Four full rewrites in a single session based on scored feedback. The CTO said the title was boring. The CFO said the economics section was napkin math. The CISO flagged five security concerns. The skeptical CPO gave a 3/10 on trust and forced an entire new section on workforce transition.
Not everyone liked it. The skeptical CIO gave a 4. The startup CTO gave a 4 — she was already ahead. The government CIO gave a 5 because FedRAMP was a parenthetical. That range is the point. One number would be suspicious. A distribution is real.
"That is the first honest thing I have read from a consultant about security roles in two years."
Kevin O'Brien, synthetic CISO, First Republic Bancorp. Score: 7/10. He spent the first fifteen minutes on data flow architecture.
Slide 12
GDPR, CCPA, HIPAA require legal review before feeding interview data into any external model. The calibration documents themselves may contain behavioral patterns derived from customer data. Your compliance team needs to review the data flow architecture before you pilot this.

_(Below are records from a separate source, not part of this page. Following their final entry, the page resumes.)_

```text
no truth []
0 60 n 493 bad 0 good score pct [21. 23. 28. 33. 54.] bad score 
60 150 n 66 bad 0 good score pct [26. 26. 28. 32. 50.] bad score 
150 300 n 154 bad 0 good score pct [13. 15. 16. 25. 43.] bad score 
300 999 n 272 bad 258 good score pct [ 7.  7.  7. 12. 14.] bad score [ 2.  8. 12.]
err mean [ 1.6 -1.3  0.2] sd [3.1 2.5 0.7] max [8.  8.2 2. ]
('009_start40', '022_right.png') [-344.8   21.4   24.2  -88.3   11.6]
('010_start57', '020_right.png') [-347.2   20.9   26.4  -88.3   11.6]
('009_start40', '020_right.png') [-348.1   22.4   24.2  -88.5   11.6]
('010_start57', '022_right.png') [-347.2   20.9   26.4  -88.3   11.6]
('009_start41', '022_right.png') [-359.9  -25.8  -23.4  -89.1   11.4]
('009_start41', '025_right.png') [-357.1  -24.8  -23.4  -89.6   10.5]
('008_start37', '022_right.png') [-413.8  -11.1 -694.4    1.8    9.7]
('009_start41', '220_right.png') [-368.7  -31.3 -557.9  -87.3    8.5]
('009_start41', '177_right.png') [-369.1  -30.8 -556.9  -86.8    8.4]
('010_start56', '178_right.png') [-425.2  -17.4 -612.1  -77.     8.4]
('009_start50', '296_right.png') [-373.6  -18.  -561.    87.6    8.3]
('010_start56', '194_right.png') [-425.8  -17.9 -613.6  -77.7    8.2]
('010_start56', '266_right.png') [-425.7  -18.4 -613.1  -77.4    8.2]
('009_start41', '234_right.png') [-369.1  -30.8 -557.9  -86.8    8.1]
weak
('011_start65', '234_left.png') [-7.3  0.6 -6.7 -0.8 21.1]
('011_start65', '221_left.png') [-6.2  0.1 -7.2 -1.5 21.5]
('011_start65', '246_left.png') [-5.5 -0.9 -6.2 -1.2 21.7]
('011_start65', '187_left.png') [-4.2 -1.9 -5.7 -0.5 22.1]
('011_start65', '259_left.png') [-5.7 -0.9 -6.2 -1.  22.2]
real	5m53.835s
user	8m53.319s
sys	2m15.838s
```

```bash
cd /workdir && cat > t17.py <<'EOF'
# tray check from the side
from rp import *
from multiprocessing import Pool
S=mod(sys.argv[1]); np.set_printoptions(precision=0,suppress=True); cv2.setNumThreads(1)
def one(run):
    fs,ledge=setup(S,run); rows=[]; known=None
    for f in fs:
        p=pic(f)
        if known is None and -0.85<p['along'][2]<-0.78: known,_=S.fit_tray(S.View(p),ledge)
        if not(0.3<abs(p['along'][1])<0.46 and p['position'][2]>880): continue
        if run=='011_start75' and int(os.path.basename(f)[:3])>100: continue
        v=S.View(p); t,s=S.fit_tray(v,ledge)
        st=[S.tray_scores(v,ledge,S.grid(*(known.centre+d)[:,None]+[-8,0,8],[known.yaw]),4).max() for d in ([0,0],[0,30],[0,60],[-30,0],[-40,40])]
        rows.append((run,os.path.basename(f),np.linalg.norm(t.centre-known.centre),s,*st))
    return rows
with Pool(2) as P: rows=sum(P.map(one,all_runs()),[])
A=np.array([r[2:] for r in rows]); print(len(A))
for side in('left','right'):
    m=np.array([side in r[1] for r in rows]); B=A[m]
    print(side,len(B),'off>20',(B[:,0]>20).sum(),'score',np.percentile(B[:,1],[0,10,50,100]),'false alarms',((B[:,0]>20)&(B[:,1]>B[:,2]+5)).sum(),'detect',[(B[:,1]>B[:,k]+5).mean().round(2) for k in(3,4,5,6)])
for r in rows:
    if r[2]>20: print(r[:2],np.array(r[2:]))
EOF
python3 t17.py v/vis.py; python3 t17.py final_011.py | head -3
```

A synthetic panel can tell you the reorg announcement will confuse engineering managers. It cannot tell you the reorg will break a trust relationship between two specific leaders that took three years to build. The faster the feedback, the more discipline you need about what it can and cannot tell you.
Slide 13
They already eliminated the obvious mistakes. Their usability studies are sharper because the synthetic panel caught the problems a study should not have to find. Their sales teams are sharper because they rehearsed against calibrated objections. Their People teams heard the pushback before the all-hands, not after.
You do not have to build thirty synthetic users. Build one. Pick your most important buyer persona. The one whose objections keep you up at night. One synthetic user, one page, one hour. That is the cost of finding out whether this works for you.